Here, however, is what the Ninth Circuit did in the Alston case:

As readers of WLF Legal Pulse will be aware, the NCAA’s amateurism rules prohibit student-athletes from being paid to play.  But the rules permit many forms of financial payments to student-athletes, including reimbursements for reasonable and necessary academic and athletic expenses (including tuition) and financial awards for individual and team achievements.  The plaintiffs challenged the NCAA’s rules under the antitrust laws, relying in part on an earlier Ninth Circuit decision in O’Bannon v. NCAA, 802 F.3d 1049 (9th Cir. 2015).  After the district court granted the plaintiffs’ motion for a permanent injunction against the NCAA’s rules, the NCAA and athletic conferences appealed.  On appeal, the Ninth Circuit was required to evaluate the NCAA’s rules under the Rule of Reason, as outlined above.

At Step 1, the court concluded that the plaintiffs carried their burden to show potentially anticompetitive effects.  At Step 2, the court found that the defendants successfully showed that the NCAA’s rules had procompetitive effects.  See In re NCAA Athletic Grant-in-Aid Cap Antitrust Litig., 958 F.3d 1239, 1260 (9th Cir. 2020)).

But things went wrong at Step 3.  Instead of shifting the burden back to the plaintiffs to prove that a substantially less restrictive, but equally effective, alternative to the NCAA’s rules existed, the court required the defendants to show that each one of the NCAA’s rules was the least restrictive rule available.  See, e.g., id. at 1259, 1261 (“[T]he NCAA presented no evidence that demand will suffer if schools are free to reimburse education-related expenses”), 1262 (“The NCAA fails to explain why the cumulative evidence . . . was insufficient.”).
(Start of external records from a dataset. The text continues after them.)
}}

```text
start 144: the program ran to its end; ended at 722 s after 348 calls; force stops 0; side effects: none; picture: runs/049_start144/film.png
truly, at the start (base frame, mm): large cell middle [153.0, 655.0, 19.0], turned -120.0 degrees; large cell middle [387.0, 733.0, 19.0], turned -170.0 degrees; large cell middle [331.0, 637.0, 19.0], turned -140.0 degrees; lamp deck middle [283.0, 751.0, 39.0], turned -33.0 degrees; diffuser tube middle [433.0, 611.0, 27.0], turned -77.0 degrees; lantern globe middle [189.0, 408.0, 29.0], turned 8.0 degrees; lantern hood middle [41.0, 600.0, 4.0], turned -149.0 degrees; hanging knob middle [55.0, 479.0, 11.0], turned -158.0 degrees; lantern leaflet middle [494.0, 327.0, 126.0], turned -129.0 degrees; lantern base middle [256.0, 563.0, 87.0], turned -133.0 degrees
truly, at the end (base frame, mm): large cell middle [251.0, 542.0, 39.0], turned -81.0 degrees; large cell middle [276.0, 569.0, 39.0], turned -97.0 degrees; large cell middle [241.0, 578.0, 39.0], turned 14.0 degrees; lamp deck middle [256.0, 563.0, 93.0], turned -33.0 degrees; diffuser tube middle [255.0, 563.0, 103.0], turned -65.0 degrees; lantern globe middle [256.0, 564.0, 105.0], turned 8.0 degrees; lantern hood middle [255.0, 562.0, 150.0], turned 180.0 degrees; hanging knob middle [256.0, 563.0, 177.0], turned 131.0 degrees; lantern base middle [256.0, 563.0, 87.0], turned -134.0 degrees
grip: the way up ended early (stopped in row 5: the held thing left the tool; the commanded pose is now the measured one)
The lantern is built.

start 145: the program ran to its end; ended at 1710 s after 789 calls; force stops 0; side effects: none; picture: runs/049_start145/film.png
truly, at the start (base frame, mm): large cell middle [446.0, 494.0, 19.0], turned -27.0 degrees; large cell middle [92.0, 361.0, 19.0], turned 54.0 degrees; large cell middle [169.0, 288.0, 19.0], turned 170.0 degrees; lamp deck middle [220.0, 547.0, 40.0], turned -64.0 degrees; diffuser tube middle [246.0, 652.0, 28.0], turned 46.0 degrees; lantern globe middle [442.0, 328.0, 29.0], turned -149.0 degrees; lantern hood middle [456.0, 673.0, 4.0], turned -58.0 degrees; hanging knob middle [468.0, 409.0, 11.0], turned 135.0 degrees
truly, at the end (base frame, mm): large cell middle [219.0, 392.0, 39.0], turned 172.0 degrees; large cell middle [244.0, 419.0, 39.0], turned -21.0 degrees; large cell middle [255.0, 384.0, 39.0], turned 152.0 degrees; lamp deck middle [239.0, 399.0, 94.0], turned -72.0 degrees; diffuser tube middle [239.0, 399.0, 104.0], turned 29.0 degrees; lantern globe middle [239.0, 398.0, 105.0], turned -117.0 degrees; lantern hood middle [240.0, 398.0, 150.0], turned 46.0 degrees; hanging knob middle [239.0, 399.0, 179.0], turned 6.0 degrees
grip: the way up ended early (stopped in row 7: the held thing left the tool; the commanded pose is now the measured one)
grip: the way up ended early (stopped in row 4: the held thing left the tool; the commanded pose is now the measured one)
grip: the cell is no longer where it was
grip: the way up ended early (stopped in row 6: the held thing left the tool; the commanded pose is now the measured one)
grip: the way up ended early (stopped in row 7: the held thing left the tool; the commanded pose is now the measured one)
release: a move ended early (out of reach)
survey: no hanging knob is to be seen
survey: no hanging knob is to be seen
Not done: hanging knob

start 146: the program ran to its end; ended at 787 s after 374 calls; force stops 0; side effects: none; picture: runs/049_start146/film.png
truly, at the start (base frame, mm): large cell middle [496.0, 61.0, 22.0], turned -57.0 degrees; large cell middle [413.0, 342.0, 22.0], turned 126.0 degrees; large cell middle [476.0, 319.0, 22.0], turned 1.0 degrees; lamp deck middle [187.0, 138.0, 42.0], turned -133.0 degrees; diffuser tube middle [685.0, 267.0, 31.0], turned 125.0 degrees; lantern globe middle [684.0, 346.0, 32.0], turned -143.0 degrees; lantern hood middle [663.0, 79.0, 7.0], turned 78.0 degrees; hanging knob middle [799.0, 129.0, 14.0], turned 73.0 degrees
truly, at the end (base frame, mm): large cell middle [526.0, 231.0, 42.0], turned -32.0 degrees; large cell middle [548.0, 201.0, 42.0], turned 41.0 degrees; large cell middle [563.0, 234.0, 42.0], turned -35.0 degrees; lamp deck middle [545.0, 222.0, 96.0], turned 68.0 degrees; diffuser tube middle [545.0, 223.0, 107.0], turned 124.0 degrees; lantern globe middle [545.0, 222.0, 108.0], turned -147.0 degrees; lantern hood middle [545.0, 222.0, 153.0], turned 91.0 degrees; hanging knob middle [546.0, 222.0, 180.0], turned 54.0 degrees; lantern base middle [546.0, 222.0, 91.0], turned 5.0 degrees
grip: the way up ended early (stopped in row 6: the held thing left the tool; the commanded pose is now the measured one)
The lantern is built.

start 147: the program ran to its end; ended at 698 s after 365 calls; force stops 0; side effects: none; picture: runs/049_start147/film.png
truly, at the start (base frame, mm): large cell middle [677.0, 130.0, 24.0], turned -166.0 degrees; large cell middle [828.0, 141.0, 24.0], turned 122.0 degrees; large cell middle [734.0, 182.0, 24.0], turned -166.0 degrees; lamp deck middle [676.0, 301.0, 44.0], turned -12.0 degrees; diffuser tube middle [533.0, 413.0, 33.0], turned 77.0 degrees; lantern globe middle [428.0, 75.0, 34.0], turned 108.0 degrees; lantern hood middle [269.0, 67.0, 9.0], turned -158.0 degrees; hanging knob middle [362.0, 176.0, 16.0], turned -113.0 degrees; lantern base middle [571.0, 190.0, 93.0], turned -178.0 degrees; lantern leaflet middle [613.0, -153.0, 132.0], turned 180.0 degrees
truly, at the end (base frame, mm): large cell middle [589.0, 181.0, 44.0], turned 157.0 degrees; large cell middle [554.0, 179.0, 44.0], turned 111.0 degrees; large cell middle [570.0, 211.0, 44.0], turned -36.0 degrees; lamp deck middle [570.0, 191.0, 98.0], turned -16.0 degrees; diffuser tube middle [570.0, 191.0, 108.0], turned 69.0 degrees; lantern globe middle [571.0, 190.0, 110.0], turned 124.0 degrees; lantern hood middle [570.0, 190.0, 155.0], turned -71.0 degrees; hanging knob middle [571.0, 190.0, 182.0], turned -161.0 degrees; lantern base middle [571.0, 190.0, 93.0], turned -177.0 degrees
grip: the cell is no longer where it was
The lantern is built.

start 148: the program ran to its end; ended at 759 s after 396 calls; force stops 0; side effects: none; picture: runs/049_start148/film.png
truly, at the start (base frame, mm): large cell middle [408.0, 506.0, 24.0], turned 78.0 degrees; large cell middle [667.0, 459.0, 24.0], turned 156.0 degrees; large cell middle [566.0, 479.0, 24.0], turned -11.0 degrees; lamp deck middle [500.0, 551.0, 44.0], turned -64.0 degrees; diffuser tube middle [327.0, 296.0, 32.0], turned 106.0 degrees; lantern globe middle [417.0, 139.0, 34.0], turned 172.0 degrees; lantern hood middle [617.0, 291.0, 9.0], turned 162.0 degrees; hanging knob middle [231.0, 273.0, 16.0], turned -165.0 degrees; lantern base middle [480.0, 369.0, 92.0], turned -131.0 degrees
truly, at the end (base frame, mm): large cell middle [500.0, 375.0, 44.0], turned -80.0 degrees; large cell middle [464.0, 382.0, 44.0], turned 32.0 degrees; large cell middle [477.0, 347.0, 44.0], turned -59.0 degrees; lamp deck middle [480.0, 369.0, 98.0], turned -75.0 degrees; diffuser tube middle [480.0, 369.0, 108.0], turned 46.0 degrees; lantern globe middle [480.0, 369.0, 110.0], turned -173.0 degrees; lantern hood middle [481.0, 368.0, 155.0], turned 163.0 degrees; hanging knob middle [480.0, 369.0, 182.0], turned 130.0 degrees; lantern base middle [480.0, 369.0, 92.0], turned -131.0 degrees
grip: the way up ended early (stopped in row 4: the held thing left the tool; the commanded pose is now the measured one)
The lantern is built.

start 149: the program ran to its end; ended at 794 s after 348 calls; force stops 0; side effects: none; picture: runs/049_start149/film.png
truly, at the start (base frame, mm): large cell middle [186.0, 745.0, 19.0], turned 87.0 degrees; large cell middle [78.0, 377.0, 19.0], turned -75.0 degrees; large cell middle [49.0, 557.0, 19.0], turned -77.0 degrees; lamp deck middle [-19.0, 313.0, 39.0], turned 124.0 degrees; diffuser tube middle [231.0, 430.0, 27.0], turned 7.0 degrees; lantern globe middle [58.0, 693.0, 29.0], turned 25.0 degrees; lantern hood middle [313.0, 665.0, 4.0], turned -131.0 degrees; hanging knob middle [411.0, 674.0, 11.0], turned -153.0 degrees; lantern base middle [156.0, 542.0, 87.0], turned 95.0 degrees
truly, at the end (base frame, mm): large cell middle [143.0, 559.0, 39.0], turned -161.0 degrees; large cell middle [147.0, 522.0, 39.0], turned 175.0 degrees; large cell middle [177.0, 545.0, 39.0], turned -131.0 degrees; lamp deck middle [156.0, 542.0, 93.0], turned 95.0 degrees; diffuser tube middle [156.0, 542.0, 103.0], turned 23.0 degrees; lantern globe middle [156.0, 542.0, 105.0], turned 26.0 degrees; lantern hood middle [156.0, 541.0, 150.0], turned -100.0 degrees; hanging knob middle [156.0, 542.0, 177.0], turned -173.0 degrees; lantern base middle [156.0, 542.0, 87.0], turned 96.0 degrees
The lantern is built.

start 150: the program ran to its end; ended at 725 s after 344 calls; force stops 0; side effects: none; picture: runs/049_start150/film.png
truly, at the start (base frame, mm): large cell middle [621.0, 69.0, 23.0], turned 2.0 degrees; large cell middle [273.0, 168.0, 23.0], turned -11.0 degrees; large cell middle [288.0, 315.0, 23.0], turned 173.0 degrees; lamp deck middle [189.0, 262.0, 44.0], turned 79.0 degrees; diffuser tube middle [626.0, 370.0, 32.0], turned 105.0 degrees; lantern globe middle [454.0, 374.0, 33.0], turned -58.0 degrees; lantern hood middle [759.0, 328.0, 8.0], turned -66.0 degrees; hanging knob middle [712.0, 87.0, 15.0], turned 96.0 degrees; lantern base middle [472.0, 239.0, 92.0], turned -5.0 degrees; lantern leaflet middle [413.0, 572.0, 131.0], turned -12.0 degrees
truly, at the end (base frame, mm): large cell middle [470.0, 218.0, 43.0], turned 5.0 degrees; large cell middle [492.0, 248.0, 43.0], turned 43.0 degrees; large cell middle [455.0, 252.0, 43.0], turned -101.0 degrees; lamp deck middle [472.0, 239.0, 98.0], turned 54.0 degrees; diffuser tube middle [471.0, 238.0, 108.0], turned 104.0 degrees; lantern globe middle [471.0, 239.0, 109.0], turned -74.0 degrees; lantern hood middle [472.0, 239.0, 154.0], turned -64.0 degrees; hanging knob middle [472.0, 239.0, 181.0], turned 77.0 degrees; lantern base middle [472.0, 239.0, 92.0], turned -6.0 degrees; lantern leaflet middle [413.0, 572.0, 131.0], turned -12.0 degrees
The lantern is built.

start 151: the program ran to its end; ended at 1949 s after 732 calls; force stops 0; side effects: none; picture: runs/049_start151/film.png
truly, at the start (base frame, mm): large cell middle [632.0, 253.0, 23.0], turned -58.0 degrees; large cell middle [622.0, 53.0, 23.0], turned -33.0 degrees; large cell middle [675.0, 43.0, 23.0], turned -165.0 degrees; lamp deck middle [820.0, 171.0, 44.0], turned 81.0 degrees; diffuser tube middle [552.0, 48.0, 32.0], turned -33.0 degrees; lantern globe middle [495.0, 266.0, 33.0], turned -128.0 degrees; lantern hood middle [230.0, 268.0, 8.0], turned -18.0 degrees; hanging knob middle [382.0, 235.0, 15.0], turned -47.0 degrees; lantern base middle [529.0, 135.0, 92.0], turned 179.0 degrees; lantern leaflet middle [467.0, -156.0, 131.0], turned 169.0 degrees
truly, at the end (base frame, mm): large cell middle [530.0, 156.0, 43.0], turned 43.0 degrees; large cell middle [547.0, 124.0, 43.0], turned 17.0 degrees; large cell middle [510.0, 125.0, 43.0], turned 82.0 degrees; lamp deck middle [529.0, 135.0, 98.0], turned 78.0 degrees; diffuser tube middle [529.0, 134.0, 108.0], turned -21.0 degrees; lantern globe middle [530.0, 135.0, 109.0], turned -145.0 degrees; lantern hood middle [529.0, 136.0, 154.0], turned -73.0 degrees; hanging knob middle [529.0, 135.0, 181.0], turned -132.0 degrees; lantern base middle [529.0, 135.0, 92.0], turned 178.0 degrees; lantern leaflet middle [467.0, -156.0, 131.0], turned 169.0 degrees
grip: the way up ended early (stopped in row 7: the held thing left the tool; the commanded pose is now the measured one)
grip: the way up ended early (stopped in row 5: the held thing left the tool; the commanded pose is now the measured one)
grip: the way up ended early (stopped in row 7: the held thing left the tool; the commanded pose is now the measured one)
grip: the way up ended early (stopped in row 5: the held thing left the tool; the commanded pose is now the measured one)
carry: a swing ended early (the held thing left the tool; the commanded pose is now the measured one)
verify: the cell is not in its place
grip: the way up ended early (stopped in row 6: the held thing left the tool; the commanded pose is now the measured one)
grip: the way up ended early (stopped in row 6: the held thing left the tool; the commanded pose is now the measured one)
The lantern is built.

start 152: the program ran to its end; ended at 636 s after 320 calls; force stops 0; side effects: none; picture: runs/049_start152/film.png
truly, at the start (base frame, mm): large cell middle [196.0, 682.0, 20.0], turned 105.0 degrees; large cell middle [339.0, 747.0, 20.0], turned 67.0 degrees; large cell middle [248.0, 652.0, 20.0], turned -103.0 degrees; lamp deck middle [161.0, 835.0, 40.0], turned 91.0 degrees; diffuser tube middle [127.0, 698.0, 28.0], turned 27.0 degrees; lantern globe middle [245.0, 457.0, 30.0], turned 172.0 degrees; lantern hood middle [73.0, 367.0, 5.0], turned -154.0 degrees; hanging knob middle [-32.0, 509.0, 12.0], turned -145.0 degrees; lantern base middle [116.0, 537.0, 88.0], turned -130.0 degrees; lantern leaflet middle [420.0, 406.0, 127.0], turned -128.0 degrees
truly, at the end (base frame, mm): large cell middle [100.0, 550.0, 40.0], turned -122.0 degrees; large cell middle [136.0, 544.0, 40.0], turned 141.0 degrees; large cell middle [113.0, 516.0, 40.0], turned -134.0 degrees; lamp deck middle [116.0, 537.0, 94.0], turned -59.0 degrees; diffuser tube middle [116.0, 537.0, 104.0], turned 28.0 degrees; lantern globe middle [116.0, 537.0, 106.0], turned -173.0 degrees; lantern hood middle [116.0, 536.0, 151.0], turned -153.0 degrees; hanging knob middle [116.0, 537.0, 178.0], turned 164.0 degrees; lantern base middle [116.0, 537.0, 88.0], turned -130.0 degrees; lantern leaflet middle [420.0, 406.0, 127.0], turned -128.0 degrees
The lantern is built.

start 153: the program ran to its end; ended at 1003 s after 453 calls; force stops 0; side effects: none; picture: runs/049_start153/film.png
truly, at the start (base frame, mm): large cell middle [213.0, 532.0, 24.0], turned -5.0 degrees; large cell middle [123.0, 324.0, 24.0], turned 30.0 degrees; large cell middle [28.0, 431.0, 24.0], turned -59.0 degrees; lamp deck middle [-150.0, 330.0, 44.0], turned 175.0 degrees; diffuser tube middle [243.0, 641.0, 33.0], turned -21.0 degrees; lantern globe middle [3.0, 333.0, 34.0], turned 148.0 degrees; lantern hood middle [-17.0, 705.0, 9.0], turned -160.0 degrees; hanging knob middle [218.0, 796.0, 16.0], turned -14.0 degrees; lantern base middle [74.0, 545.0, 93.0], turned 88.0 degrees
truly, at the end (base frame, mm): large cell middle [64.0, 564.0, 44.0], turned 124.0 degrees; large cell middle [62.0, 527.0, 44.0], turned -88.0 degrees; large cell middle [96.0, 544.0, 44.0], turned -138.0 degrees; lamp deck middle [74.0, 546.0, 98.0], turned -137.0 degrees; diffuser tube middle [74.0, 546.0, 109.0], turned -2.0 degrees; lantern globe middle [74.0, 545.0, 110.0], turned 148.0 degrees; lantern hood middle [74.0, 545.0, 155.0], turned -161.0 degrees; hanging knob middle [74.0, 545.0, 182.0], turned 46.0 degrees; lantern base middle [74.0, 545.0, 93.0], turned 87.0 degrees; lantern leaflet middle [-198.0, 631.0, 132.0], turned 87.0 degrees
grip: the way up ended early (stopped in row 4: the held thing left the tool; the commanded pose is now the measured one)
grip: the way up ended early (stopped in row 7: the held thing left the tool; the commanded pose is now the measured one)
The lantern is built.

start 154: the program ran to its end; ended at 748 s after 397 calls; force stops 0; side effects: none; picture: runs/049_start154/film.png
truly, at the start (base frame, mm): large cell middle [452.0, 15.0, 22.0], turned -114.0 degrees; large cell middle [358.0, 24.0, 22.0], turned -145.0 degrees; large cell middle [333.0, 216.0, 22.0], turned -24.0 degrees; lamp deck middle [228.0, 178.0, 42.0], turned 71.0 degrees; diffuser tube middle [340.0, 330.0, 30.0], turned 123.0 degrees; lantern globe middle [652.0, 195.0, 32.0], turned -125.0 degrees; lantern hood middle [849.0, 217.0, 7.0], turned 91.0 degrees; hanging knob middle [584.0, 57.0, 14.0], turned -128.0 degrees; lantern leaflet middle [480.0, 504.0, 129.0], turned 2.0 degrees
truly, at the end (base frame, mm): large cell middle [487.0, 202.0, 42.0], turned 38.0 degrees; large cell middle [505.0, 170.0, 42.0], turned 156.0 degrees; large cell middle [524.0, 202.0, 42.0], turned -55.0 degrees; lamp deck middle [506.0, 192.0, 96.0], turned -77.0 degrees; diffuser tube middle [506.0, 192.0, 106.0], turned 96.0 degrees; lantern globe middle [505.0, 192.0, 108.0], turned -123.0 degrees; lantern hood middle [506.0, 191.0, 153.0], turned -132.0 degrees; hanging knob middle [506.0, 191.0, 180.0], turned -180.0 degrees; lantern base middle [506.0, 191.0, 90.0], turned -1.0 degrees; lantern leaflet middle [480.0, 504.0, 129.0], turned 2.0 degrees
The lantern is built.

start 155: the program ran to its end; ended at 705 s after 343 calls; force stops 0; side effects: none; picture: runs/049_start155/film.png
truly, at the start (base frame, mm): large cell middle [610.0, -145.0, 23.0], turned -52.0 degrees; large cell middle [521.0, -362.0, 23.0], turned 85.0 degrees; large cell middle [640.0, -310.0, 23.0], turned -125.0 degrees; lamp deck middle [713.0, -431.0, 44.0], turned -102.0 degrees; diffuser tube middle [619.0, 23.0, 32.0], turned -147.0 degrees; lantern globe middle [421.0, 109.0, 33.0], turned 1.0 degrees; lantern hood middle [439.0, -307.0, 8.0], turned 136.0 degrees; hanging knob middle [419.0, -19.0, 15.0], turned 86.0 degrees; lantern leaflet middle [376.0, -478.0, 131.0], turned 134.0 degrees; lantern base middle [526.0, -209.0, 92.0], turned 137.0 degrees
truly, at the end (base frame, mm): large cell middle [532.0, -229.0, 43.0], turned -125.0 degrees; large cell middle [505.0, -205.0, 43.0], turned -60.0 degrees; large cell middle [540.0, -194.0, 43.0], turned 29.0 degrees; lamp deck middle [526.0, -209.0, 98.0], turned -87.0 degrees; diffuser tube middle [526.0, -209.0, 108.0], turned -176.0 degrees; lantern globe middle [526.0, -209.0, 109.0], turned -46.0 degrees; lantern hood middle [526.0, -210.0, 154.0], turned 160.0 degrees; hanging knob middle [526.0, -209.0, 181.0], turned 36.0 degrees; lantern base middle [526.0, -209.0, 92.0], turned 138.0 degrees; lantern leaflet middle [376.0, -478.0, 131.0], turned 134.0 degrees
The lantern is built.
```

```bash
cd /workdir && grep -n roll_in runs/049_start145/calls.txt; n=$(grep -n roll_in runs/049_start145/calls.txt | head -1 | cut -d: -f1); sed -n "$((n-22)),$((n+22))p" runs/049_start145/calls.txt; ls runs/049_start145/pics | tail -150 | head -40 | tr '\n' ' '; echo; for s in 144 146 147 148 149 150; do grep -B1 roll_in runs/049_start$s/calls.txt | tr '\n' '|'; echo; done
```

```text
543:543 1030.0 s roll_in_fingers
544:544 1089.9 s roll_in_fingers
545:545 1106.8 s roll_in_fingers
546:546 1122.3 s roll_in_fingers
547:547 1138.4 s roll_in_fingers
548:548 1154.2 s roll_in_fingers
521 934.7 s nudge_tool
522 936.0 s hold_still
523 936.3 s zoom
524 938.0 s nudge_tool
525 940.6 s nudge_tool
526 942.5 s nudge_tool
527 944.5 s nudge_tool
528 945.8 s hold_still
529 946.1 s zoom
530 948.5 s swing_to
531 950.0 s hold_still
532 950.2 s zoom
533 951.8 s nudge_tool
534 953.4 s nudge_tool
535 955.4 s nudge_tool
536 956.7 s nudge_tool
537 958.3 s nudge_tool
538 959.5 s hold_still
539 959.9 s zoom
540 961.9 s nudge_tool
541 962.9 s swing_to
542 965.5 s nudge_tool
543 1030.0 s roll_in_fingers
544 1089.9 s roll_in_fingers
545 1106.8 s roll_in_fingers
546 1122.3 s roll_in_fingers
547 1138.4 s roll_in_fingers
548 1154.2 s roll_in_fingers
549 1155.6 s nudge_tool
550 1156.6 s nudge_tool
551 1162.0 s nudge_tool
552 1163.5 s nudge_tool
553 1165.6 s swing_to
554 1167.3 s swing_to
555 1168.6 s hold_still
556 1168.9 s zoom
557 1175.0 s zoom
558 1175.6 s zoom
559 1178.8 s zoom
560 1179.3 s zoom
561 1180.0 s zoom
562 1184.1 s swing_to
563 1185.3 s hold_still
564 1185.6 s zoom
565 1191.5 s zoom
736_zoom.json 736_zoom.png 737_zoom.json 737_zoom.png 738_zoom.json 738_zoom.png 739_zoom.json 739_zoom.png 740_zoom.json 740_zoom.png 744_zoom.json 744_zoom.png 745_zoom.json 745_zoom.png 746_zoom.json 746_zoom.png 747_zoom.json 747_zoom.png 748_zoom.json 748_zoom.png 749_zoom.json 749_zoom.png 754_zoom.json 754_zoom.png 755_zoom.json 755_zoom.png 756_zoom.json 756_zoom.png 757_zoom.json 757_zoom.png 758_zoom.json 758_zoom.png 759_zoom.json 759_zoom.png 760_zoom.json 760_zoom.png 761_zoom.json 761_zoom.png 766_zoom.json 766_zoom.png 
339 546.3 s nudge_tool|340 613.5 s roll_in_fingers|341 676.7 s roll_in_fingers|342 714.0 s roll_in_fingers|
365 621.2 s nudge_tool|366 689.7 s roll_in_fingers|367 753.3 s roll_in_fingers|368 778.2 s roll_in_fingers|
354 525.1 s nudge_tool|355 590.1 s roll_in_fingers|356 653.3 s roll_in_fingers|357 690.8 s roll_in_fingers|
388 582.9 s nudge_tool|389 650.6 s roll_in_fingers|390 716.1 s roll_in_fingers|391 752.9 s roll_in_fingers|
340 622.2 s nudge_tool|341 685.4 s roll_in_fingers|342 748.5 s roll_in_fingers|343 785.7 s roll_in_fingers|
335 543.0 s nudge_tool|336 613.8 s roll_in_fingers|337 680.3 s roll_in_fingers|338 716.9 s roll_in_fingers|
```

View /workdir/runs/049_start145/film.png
The court proceeded to propose hypothetical revisions to certain of the NCAA’s rules to make them less restrictive and found that the hypothetical rules, such as “uncapping certain education-related benefits” and permitting conferences to set individual limits on education-related benefits, would be “virtually as effective as the challenged rules.”  Id. at 1252, 1260–61.  By evaluating each of the NCAA’s rules separately and holding that each rule must be necessary to achieve the proposed procompetitive objectives, the Ninth Circuit in effect required the defendants to show that they had adopted the most procompetitive—or the least restrictive—version possible of the challenged restraints.  See id. at 1259, 1264.  Having thus changed the Rule of Reason standard in the plaintiffs’ favor, the Ninth Circuit ruled for the plaintiffs.  Id. at 1263.

Why is this a problem?

If the burden falls to the defendants to prove that, even if their conduct has procompetitive benefits (as in Alston), a hypothetically more competitive version is not possible, then it is difficult to imagine any joint venture or competitor collaboration surviving a legal challenge.  As long as a creative plaintiff’s attorney or district judge can imagine a less restrictive version of the defendant’s conduct, then the plaintiffs can use the courts to regulate and modify—and potentially collect treble damages from—any routine business conduct.

As a result, the Ninth Circuit’s decision has sweeping implications for antitrust enforcement and may call into question collaborations and joint ventures across a host of industries including healthcare, pharmaceutical development, information technology, consumer electronics, and manufacturing.  And the potential exposure to treble damages or injunctive relief for such conduct is likely to chill otherwise procompetitive arrangements, contradicting what was once understood to be the goal of the antitrust laws:  promoting competition.

Following oral argument this week, the Supreme Court has an opportunity to prevent this dangerous outcome for competition and innovation.  The Supreme Court should reverse the Ninth Circuit’s ruling in Alston and remand with instructions to dismiss the plaintiffs’ complaint.